Tech-Thirty 2015: Measures Tech Industry’s Impact Office Markets

03 Sep, 2015

New report from CBRE Group, Inc. shows office rent premiums as high as 87 percent in some of North America’s top tech submarkets, though discounts can still be found in emerging tech markets.

HOW WELL IS THE TECH INDUSTRY PERFORMING?
The high-tech software/services industry created 730,000 new jobs at a growth rate of 34% since 2009—one-fifth of all new office-using jobs. The sector was also the leading driver of U.S. office market demand, accounting for 20% of major leasing activity in 2015.

WHAT IS THE TOP-RANKED TECH-THIRTY CITY?
San Francisco topped the Tech-Thirty office markets list for four straight years; its high-tech job base (43%) and office rents (31%) grew at the fastest rate over the past two years.

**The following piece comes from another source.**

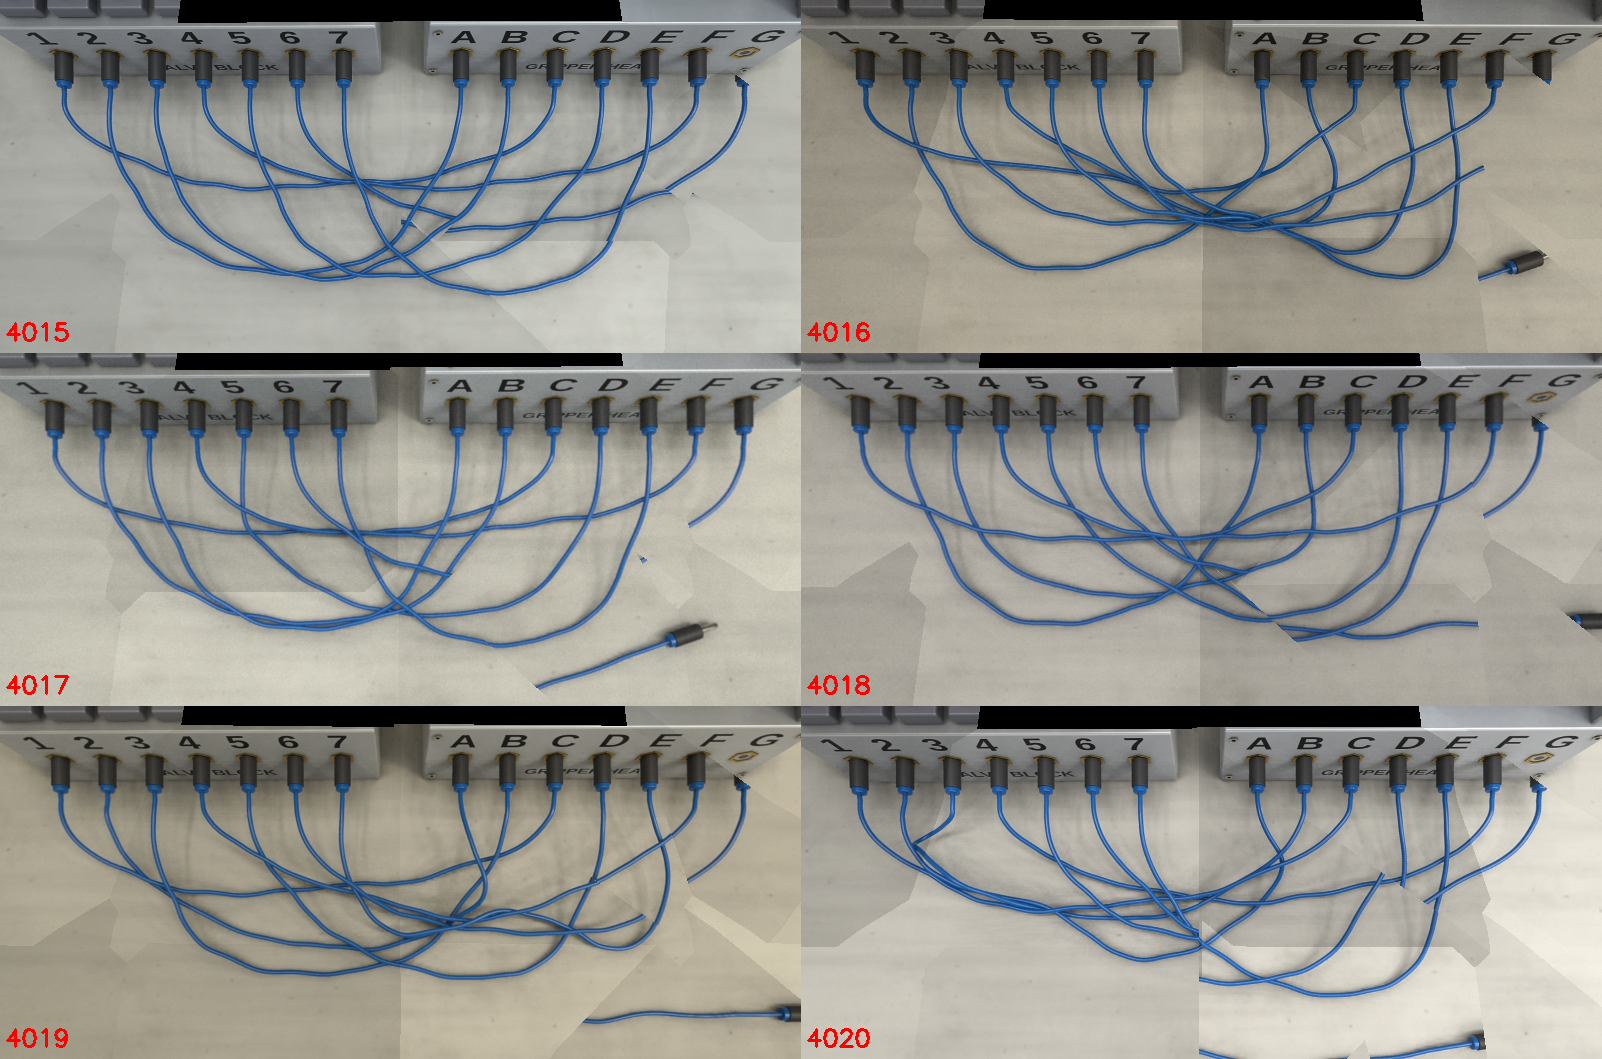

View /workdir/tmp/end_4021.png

Phoenix shared the top high-tech job growth rate of 43% with San Francisco, but created 4,300 fewer new jobs.

WHERE TO FIND HIGH-TECH INDUSTRY MOMENTUM MARKETS?
Twenty-four markets exceeded the U.S. high-tech software/services job growth rate of 5.7% between 2012 and 2014, with Austin (33%), Silicon Valley (27%) and Nashville (23%) joining San Francisco and Phoenix to round out the top five.

WHICH CITIES LEAD THE TECH-THIRTY OFFICE MARKETS?
Sixteen markets posted double-digit rent growth over the past two years, led by San Francisco (31%), Silicon Valley (28%), Raleigh-Durham (23%), San Francisco Peninsula (21%) and Vancouver (18%).

WHERE ARE THE RENT PREMIUMS/DISCOUNTS?
The strong performance of high-tech submarkets led to substantial rent premiums over the entire Tech-Thirty office market—the aggregate premium was 11%. Within markets, premiums were as high as 87% in East Cambridge, 85% in Santa Monica and 73% in Mountain View. Discounts were also available in a number of emerging tech submarkets, including Reston/Herndon (-23%), St. Louis CBD (-17%) and Northeast Charlotte (-12%).

WHERE TO INVEST?
From an investor’s perspective, Austin, Salt Lake City, Phoenix and Portland offer further growth potential. These markets are also attractive to occupiers, although Raleigh-Durham, Dallas/Ft. Worth, Charlotte and Nashville offer the best combination of low office rents and a growing high-tech labor pool.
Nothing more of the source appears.